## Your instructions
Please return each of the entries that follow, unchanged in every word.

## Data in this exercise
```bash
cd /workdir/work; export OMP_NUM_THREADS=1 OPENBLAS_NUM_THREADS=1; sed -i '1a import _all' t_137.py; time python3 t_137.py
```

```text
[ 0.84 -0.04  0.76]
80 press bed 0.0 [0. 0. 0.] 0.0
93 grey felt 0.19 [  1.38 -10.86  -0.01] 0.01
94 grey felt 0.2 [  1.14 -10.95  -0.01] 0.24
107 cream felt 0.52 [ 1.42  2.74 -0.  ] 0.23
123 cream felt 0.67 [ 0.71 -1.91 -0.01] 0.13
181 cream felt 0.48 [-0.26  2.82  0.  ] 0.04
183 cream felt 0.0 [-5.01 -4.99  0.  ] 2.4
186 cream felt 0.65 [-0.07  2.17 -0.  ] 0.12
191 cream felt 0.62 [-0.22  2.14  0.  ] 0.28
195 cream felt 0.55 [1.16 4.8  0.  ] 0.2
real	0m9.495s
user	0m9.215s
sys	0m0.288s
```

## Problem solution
```bash
cd /workdir/work; export OMP_NUM_THREADS=1 OPENBLAS_NUM_THREADS=1; sed -i '1a import _all' t_137.py; time python3 t_137.py
```

```text
[ 0.84 -0.04  0.76]
80 press bed 0.0 [0. 0. 0.] 0.0
93 grey felt 0.19 [  1.38 -10.86  -0.01] 0.01
94 grey felt 0.2 [  1.14 -10.95  -0.01] 0.24
107 cream felt 0.52 [ 1.42  2.74 -0.  ] 0.23
123 cream felt 0.67 [ 0.71 -1.91 -0.01] 0.13
181 cream felt 0.48 [-0.26  2.82  0.  ] 0.04
183 cream felt 0.0 [-5.01 -4.99  0.  ] 2.4
186 cream felt 0.65 [-0.07  2.17 -0.  ] 0.12
191 cream felt 0.62 [-0.22  2.14  0.  ] 0.28
195 cream felt 0.55 [1.16 4.8  0.  ] 0.2
real	0m9.495s
user	0m9.215s
sys	0m0.288s
```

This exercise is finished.